È un piano che fa leva sull’innovazione tecnologica e non sul basso costo del lavoro e che si affianca ad un piano di grandi investimenti, sia pubblici che privati, nelle infrastrutture materiali e immateriali. Questo tipo di programmazione è evidentemente reso possibile dalla particolare natura dell’economia cinese (un esempio perfetto di capitalismo monopolistico di Stato) e, anche, dal carattere paternalistico e talvolta autoritario dello Stato cinese.
IL RITARDO DELL’EUROPA
Nulla di simile esiste in Europa e mai potrà esistervi, cosi come nulla di simile agli Stati Uniti potrà, almeno nel medio periodo, prendere il posto della comunità di nazioni che è oggi l’Europa. Ma un modello Europeo di programmazione democratica dello sviluppo che orienti le nostre economie verso una riconversione produttiva ambientalmente compatibile non è impossibile. Draghi ne ha delineato la possibile struttura finanziaria capace di sostenere una politica di investimenti nelle grandi infrastrutture materiali e immateriali.

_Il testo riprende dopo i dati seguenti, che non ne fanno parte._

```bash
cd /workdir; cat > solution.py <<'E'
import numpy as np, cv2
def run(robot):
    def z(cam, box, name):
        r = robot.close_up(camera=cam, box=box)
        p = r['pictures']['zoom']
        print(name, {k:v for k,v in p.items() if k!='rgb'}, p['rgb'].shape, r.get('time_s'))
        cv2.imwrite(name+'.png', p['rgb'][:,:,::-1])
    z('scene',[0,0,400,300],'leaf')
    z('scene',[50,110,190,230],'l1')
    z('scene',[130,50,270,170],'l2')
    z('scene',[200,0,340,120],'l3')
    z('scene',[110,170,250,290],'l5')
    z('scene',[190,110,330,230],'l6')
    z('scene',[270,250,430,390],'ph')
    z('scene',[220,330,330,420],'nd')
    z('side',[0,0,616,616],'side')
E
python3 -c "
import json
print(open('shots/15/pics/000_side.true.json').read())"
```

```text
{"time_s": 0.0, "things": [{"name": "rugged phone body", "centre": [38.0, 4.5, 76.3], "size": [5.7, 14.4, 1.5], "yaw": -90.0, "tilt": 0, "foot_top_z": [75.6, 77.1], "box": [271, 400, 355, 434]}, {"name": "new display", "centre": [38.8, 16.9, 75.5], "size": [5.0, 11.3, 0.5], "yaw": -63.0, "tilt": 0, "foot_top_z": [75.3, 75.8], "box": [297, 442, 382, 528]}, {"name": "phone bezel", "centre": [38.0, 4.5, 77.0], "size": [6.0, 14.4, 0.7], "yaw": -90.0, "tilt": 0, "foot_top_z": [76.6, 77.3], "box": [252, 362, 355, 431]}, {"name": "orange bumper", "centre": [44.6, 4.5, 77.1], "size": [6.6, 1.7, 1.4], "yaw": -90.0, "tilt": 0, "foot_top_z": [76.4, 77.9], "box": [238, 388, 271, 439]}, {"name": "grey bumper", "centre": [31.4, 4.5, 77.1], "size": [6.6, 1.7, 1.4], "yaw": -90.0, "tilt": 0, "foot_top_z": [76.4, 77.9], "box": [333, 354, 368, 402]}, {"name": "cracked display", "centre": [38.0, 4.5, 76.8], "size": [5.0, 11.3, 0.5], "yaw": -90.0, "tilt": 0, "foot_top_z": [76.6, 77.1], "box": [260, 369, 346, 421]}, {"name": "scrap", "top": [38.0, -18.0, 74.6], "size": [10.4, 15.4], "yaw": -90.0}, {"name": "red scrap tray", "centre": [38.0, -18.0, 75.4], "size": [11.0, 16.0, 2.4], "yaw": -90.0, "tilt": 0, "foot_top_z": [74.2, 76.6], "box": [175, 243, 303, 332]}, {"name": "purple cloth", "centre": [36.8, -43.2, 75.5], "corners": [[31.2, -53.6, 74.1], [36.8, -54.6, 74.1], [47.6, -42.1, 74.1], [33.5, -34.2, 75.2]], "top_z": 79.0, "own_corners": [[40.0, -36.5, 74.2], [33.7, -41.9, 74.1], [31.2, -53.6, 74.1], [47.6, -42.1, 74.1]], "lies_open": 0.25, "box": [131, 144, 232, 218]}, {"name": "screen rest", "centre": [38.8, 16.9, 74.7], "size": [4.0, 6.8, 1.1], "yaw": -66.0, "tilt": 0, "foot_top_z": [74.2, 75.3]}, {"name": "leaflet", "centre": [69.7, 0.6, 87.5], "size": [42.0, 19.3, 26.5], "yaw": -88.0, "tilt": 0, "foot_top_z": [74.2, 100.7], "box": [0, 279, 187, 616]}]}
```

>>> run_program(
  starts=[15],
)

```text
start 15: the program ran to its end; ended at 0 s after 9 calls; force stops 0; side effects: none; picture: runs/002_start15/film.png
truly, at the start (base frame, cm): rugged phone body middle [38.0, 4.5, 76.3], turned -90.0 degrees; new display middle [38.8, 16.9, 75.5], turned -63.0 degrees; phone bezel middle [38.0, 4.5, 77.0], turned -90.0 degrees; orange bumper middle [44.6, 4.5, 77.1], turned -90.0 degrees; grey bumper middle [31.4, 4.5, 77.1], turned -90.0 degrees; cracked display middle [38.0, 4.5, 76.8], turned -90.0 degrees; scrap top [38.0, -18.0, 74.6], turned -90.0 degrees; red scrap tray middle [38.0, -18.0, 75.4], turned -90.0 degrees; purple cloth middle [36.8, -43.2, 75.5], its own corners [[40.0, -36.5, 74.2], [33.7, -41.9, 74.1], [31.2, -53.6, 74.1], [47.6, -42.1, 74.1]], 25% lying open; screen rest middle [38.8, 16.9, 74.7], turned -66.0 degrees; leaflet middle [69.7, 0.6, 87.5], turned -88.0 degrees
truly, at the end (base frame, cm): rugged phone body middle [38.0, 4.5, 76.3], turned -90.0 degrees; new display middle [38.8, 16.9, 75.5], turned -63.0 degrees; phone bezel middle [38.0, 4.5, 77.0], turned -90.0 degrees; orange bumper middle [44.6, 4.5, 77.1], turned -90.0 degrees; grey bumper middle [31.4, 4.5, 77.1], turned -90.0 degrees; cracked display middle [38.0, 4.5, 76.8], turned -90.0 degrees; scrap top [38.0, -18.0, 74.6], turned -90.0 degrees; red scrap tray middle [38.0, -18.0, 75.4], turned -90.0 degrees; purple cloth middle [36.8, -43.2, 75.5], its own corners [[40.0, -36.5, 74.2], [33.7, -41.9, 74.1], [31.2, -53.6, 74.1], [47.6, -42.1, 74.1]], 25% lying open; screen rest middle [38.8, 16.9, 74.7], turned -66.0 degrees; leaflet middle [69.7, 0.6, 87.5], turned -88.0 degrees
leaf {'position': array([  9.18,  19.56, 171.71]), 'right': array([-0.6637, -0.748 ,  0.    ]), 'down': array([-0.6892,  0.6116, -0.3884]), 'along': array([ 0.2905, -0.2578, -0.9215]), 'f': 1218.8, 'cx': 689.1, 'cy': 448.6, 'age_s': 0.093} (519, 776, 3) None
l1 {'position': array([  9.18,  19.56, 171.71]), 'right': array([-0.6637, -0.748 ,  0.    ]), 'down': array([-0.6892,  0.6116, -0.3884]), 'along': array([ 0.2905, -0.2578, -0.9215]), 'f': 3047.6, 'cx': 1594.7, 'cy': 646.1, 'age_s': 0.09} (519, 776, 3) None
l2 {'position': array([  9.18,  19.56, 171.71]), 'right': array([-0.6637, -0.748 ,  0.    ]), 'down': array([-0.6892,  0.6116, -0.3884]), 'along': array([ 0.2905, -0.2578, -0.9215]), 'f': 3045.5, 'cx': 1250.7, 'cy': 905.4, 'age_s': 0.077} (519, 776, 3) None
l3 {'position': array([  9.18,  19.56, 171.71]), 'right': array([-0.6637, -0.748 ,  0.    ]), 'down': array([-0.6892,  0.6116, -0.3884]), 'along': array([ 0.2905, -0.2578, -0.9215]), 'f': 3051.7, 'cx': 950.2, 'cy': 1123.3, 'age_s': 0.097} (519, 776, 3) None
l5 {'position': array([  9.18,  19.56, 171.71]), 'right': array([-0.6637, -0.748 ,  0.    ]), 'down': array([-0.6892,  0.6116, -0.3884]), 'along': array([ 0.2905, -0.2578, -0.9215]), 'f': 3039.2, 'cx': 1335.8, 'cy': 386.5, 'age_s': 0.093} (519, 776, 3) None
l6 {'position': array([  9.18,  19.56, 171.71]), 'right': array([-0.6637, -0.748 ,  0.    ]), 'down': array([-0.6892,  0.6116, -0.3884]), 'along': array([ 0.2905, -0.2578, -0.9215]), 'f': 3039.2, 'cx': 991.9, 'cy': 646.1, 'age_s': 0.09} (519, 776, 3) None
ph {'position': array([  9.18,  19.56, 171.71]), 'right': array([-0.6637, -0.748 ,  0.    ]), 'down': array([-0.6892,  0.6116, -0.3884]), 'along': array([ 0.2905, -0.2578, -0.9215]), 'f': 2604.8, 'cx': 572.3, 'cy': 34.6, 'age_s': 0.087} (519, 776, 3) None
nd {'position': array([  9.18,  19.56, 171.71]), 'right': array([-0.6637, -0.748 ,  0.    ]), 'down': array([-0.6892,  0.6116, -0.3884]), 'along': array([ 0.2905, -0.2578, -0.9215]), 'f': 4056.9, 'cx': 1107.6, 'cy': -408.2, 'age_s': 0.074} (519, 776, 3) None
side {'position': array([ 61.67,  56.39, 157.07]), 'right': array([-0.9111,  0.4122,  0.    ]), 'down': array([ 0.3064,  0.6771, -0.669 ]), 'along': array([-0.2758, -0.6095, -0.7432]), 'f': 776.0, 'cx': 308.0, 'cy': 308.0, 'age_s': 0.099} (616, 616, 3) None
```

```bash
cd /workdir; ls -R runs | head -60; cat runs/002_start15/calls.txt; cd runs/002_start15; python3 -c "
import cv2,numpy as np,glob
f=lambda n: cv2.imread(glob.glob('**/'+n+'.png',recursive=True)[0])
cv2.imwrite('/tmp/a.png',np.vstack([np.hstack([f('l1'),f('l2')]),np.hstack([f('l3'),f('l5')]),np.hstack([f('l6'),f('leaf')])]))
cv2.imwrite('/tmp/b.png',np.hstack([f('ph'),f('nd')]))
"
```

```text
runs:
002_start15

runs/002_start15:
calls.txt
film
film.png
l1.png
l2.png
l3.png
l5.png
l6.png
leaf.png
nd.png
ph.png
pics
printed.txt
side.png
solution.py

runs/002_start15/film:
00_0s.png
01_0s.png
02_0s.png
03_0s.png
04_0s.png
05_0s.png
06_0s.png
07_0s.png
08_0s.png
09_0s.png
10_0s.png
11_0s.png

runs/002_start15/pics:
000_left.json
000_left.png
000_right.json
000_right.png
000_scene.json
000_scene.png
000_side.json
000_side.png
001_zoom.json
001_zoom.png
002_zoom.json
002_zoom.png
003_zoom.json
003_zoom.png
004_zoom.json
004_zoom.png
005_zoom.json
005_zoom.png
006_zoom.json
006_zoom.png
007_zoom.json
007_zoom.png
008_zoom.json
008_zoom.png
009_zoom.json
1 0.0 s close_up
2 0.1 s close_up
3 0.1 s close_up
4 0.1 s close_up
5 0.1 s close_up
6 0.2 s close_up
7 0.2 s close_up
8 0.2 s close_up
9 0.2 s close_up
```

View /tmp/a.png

Anche strategie industriali condivise sono possibili cosi come è possibile immaginare una sempre maggiore sinergia fra lo sforzo della Commissione di programmare lo sviluppo e l’autonomo sforzo produttivo delle imprese per realizzarlo.
Questo tipo di programmazione non ha nulla a che vedere col protezionismo americano o col paternalismo di stampo asiatico. Ricorda, casomai, il tentativo di Programmazione democratica fatto da Antonio Giolitti e Giorgio Ruffolo negli anni 70. Un tentativo che non riuscì, non perché non fosse valido, ma perché gli mancò il sostegno di tutte le forze riformiste e democratiche (il Pci vi si oppose frontalmente). Oggi, però, le cose potrebbero andare diversamente. Varrebbe la pena di provarci.